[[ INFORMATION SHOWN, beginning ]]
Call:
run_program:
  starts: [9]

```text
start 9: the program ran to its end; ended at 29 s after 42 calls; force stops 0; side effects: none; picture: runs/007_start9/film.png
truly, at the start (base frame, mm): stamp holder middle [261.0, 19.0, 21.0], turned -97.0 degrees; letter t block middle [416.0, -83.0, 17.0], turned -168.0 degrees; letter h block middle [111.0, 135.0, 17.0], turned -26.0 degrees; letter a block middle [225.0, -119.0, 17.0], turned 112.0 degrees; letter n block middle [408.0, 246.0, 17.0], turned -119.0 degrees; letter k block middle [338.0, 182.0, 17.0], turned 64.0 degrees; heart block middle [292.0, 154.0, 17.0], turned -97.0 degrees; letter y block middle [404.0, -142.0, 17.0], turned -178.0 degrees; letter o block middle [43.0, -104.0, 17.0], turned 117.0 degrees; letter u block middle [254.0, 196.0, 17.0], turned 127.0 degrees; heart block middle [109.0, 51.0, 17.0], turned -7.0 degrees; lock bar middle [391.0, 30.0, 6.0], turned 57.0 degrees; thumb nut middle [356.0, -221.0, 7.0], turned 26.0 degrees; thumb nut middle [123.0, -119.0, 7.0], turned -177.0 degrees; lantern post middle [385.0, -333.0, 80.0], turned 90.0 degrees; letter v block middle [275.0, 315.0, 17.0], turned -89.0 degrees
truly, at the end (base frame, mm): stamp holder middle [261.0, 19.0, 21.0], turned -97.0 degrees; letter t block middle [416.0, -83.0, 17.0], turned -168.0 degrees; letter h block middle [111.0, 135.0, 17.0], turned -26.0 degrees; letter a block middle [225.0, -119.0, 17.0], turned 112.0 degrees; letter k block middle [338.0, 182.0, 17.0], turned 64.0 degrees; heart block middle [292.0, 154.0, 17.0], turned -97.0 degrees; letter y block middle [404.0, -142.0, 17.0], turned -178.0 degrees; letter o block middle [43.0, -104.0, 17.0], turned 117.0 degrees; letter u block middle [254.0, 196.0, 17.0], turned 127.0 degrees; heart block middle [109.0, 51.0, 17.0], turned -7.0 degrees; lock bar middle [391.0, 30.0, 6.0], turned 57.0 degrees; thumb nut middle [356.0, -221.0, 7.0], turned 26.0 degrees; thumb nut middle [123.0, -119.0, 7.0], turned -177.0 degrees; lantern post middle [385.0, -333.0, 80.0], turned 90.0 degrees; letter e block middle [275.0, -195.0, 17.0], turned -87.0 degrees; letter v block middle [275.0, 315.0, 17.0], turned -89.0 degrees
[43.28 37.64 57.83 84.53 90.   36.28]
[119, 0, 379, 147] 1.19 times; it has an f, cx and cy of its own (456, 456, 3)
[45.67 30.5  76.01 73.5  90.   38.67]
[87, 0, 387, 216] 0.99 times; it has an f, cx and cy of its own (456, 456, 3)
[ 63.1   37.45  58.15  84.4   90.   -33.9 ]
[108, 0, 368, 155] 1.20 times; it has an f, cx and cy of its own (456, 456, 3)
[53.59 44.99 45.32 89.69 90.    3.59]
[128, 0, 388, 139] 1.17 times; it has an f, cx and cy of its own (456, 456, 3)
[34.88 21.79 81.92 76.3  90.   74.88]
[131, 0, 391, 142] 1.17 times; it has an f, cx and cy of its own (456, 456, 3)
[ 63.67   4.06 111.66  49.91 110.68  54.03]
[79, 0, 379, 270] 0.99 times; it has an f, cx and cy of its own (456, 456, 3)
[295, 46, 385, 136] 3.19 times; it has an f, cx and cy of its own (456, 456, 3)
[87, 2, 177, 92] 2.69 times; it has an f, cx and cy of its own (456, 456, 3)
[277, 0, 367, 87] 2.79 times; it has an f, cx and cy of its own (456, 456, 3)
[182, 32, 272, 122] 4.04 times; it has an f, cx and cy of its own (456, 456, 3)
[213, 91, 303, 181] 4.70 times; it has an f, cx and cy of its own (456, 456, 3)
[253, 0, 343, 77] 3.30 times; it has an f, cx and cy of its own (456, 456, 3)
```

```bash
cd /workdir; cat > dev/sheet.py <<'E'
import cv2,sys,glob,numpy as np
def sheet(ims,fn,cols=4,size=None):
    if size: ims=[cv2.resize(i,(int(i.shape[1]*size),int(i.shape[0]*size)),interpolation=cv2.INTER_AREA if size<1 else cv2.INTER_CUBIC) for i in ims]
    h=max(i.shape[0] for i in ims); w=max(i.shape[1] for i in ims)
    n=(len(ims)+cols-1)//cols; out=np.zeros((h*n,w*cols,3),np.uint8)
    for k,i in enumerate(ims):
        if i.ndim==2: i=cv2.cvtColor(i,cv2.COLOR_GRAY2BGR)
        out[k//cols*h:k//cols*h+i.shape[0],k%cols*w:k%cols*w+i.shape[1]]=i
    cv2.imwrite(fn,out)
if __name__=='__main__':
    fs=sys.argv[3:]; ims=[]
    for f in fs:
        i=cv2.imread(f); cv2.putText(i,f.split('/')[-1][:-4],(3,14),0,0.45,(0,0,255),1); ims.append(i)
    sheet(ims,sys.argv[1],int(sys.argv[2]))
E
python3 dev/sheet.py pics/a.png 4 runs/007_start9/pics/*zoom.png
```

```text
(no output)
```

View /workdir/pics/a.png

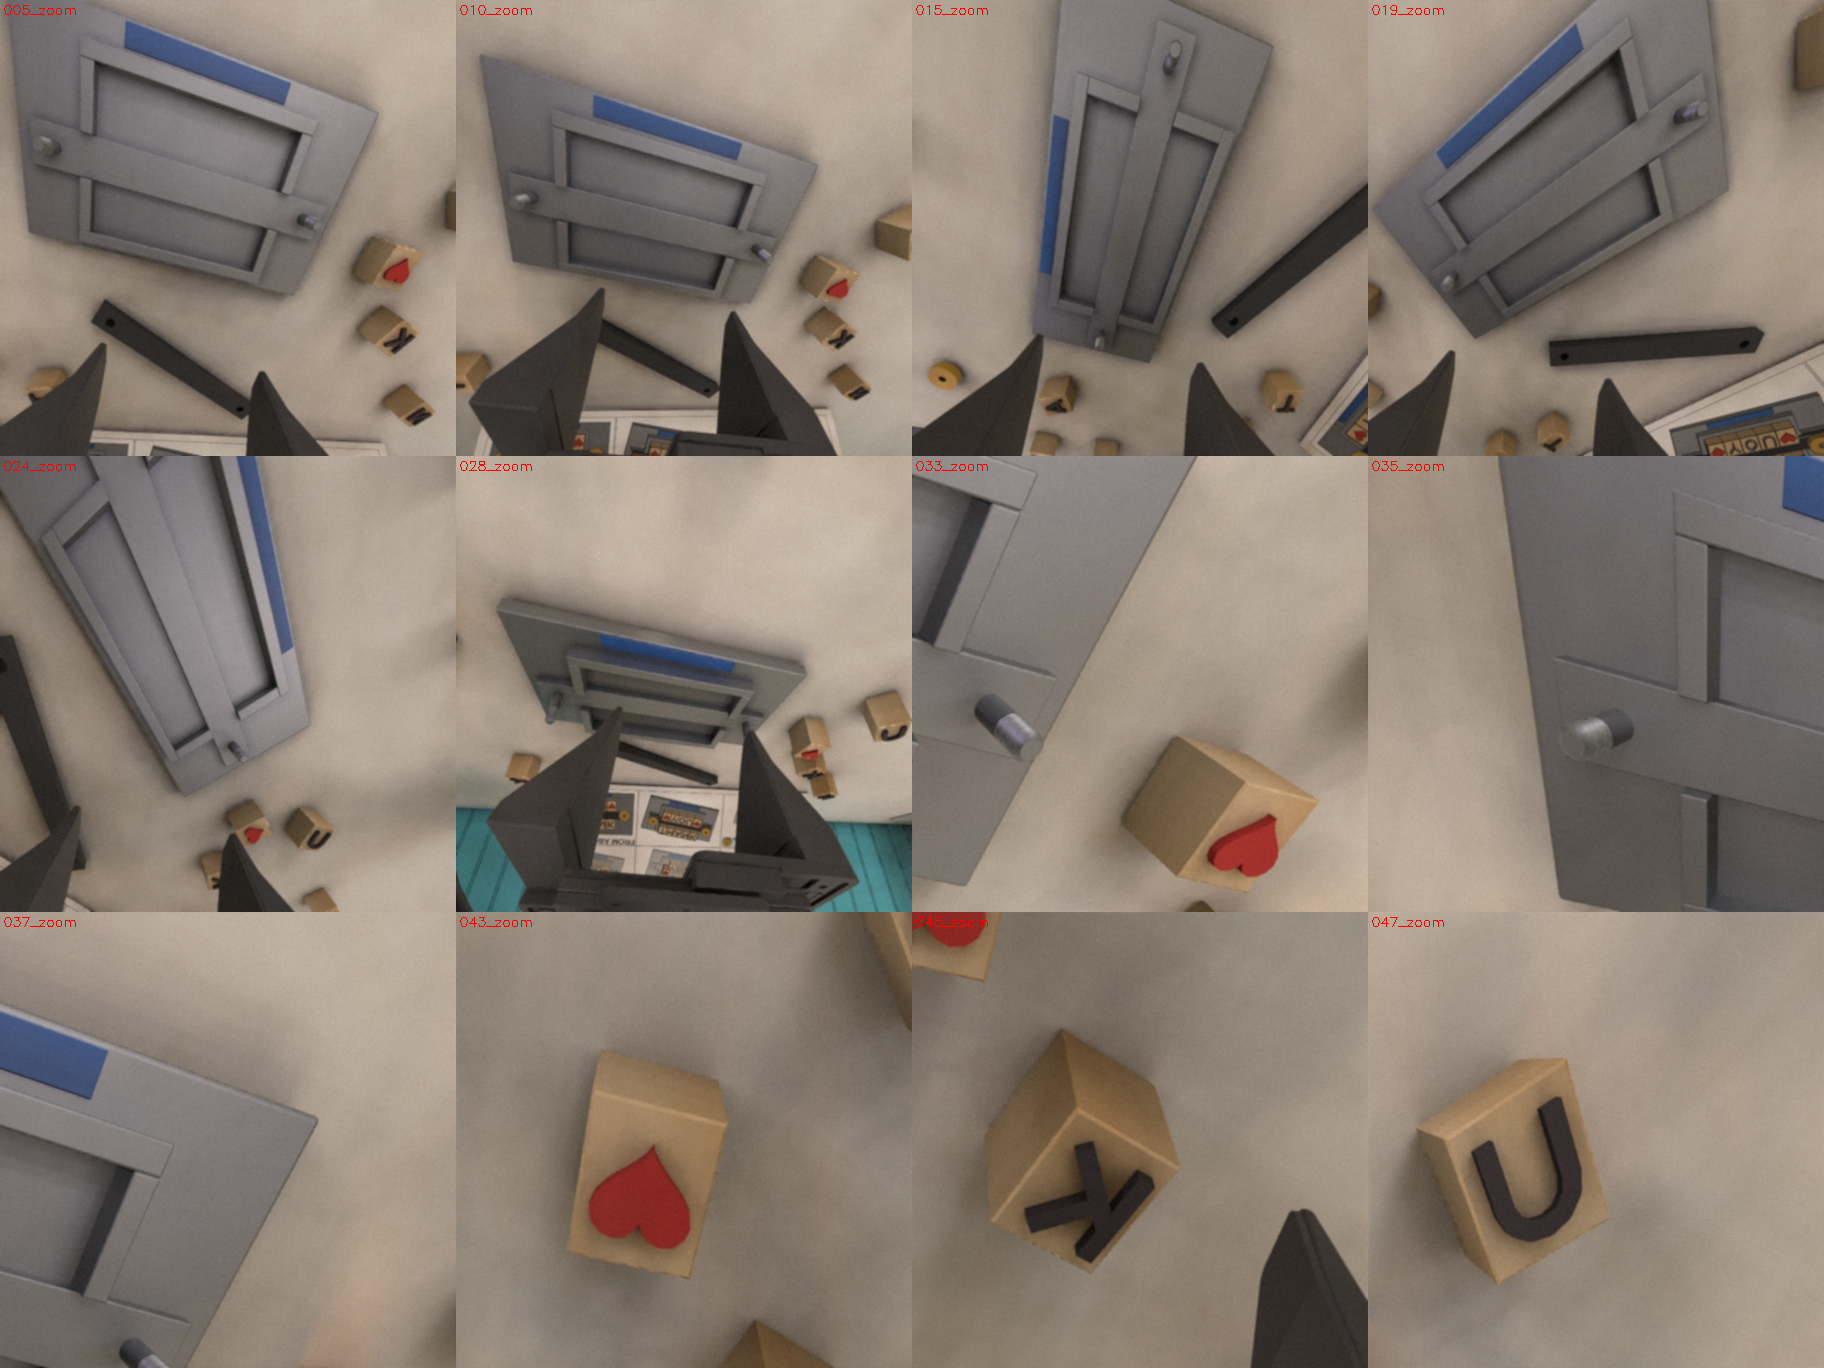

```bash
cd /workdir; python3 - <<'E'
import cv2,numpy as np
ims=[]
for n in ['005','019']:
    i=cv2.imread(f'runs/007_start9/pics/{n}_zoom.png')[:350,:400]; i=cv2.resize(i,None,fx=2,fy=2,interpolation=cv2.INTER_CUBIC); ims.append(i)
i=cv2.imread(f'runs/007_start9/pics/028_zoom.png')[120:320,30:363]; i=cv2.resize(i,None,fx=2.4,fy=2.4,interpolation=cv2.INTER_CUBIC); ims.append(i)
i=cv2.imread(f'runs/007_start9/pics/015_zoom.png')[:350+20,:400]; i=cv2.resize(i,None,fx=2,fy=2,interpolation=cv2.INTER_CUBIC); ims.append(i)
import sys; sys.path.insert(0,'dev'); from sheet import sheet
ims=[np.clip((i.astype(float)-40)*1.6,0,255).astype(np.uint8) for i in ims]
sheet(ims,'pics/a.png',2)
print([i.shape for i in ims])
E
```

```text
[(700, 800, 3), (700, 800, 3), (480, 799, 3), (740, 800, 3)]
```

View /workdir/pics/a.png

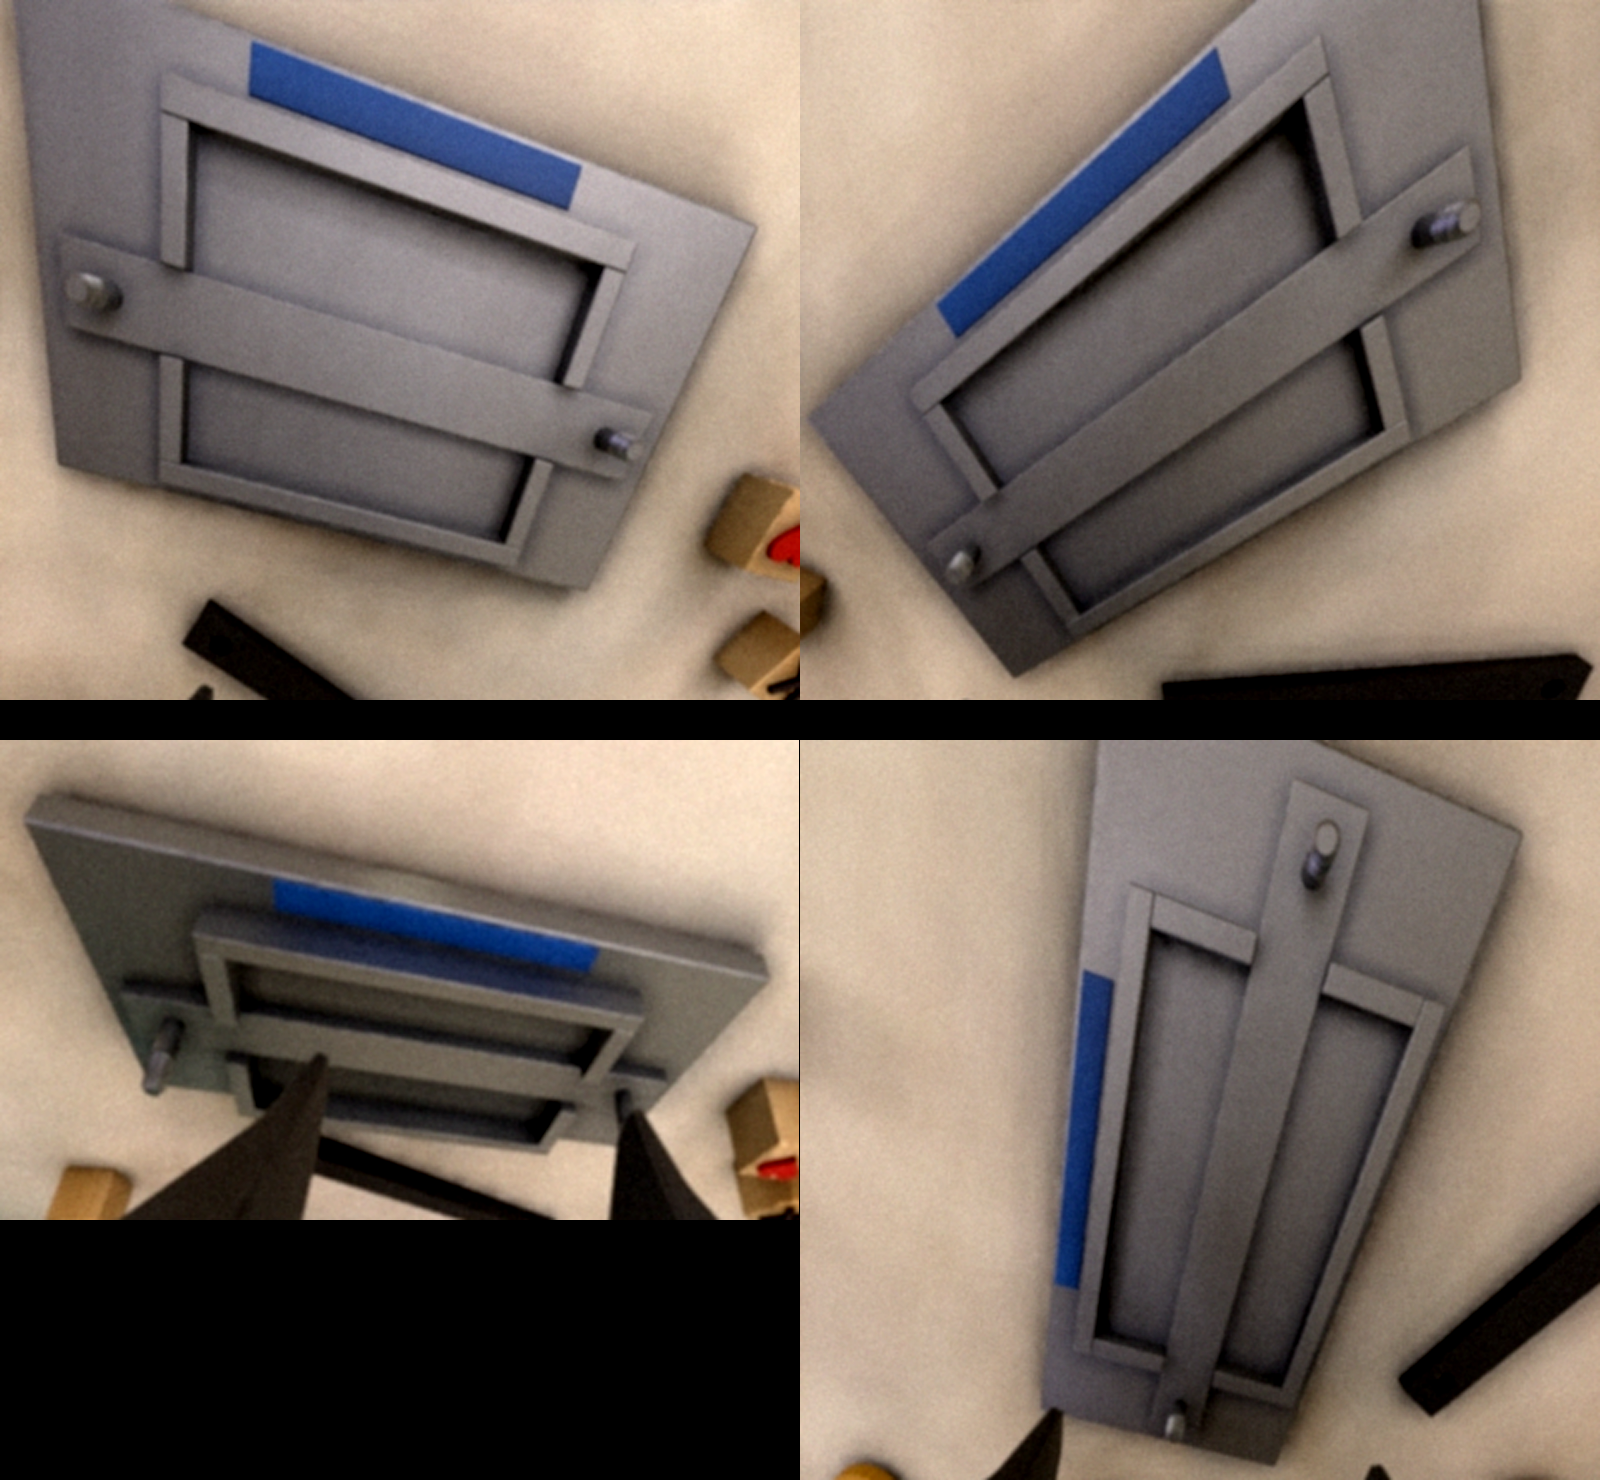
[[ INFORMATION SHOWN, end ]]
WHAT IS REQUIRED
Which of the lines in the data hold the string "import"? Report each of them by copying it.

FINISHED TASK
import cv2,sys,glob,numpy as np
import cv2,numpy as np
import sys; sys.path.insert(0,'dev'); from sheet import sheet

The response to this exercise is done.